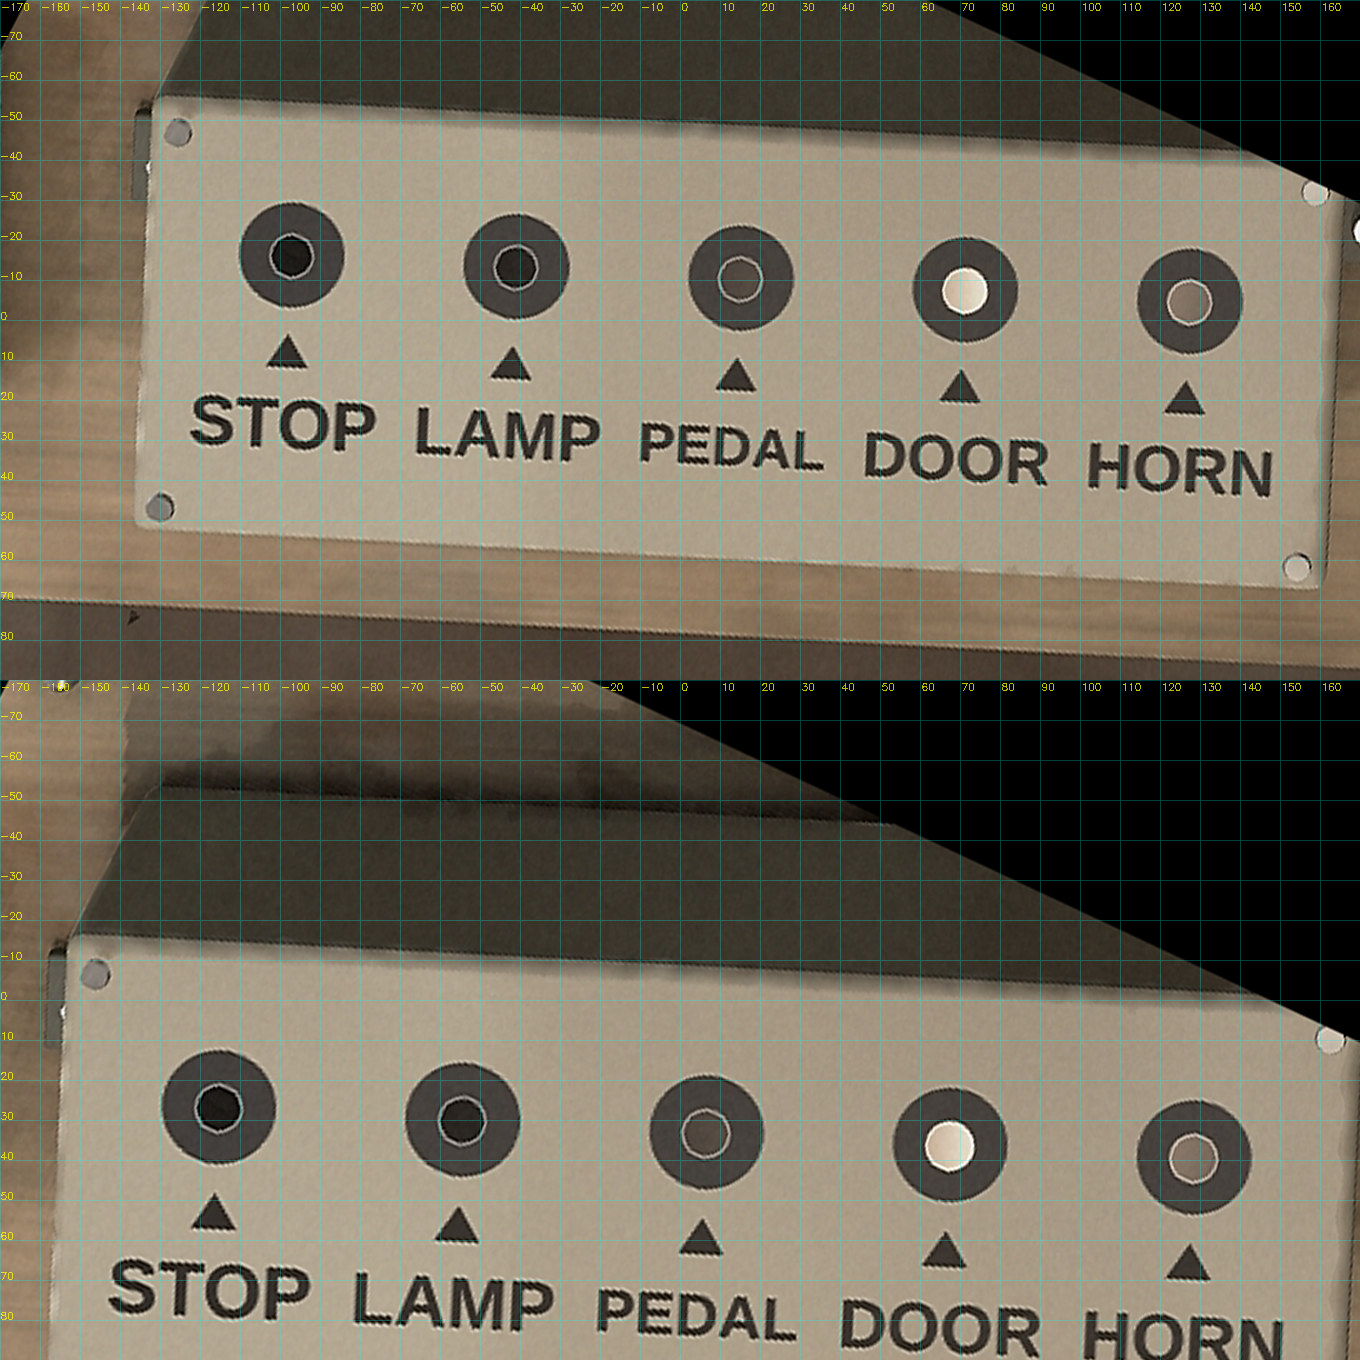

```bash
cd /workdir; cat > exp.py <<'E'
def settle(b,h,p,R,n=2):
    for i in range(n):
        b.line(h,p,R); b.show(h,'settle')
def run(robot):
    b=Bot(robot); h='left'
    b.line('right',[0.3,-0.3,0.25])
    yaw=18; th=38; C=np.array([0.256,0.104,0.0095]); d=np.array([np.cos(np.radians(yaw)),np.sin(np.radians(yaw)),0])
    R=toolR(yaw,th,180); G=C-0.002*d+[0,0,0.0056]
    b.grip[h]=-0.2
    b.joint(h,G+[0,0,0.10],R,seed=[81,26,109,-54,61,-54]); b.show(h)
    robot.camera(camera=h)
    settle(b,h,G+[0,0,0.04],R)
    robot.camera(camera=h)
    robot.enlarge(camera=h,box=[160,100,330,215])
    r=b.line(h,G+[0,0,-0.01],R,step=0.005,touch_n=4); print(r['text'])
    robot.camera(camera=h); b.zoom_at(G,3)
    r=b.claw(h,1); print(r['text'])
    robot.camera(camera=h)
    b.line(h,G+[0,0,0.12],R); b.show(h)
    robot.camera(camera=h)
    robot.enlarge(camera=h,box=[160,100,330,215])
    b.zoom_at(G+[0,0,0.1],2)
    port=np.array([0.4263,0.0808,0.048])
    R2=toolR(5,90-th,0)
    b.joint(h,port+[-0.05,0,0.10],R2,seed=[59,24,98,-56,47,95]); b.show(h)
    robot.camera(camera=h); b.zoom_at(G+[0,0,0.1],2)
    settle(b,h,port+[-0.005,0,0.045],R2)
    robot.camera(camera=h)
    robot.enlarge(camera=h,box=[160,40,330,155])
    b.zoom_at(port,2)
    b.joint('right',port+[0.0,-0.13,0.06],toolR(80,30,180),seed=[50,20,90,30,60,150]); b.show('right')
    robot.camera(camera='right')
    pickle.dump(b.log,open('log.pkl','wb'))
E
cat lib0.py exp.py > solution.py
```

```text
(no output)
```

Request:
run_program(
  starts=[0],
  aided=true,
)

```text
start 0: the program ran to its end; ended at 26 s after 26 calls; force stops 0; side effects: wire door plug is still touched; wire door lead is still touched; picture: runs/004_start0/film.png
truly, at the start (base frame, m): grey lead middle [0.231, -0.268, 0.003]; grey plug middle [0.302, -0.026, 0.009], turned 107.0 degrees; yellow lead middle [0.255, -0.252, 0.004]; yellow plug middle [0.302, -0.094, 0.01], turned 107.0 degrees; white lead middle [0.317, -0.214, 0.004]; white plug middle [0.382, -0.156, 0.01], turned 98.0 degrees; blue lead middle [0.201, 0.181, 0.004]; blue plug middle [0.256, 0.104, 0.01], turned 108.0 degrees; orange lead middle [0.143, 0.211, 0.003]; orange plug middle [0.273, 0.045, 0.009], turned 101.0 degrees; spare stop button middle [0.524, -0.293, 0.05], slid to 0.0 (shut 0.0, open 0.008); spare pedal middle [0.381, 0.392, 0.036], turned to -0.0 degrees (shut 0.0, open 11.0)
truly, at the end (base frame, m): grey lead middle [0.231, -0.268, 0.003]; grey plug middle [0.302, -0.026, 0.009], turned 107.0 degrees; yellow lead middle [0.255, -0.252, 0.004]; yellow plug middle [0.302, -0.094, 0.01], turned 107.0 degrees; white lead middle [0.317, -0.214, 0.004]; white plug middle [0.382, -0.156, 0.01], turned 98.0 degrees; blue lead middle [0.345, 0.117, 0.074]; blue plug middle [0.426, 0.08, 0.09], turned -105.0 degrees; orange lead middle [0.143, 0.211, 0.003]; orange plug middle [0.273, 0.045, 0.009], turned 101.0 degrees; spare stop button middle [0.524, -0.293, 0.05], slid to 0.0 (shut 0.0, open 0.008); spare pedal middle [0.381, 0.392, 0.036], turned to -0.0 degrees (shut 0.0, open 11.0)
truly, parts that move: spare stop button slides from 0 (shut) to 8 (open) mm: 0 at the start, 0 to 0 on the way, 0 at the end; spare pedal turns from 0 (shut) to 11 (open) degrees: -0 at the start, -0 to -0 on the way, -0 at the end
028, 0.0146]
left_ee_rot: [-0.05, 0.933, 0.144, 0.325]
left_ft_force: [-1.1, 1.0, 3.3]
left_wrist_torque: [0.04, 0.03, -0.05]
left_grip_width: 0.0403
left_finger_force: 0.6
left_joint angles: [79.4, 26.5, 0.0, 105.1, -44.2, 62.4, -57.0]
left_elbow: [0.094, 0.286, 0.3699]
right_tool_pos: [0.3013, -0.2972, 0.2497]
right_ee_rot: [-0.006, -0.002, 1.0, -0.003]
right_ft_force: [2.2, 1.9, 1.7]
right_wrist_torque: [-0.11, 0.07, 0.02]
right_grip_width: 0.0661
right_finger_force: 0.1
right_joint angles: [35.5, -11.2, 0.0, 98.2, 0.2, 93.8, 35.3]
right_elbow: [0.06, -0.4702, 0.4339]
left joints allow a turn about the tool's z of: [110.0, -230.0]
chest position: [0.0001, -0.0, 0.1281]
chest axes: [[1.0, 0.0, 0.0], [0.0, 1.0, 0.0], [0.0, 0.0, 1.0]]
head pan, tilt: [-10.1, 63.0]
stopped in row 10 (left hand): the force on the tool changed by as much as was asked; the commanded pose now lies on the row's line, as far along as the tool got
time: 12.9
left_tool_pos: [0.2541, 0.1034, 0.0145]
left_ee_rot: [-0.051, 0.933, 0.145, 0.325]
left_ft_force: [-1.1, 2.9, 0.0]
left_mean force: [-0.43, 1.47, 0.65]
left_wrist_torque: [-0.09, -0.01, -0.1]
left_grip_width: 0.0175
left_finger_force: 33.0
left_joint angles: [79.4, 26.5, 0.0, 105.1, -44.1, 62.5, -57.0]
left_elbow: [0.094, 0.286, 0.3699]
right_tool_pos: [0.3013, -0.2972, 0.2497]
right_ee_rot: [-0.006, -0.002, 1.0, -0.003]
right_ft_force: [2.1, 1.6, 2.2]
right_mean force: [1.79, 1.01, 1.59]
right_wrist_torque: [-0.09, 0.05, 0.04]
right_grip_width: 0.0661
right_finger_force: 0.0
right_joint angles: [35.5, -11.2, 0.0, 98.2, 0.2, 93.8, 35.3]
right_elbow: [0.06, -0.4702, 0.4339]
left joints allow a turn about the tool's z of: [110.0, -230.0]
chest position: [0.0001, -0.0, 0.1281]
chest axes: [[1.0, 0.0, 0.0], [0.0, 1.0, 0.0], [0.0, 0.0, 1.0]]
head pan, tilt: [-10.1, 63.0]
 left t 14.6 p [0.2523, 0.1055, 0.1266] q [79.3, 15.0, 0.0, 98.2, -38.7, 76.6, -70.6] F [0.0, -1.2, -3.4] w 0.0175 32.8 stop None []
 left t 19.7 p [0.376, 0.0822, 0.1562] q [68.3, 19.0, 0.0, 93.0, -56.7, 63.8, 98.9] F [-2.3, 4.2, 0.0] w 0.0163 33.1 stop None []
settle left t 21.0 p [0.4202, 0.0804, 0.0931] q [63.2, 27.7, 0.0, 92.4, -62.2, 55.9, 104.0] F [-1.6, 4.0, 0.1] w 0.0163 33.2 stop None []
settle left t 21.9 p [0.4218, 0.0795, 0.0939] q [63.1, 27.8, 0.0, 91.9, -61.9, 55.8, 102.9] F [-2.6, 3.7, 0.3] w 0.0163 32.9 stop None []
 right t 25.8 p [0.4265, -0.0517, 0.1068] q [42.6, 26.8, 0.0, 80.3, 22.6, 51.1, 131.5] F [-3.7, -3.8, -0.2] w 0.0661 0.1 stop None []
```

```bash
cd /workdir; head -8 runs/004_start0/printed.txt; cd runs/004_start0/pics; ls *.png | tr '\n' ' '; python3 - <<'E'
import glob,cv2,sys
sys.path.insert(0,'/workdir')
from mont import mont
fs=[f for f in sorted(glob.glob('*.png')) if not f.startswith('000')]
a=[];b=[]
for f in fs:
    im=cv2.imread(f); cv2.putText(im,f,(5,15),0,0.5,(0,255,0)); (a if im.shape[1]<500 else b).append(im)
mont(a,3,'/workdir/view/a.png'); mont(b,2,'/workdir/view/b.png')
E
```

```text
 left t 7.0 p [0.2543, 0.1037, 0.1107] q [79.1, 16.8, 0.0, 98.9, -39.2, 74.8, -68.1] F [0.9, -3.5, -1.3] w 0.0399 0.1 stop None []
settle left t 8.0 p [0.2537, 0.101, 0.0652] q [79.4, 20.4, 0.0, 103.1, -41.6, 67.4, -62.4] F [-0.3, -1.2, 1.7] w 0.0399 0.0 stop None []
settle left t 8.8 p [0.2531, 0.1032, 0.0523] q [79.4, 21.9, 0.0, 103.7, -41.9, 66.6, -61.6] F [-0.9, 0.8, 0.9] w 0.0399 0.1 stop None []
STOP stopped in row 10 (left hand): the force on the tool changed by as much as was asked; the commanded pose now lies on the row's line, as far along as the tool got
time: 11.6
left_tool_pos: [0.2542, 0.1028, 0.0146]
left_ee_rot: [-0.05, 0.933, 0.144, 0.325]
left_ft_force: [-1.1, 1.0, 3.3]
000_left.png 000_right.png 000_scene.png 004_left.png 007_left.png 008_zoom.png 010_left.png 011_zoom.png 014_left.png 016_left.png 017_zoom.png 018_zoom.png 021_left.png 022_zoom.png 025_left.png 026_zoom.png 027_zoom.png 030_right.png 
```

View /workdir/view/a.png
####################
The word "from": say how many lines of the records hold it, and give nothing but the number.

2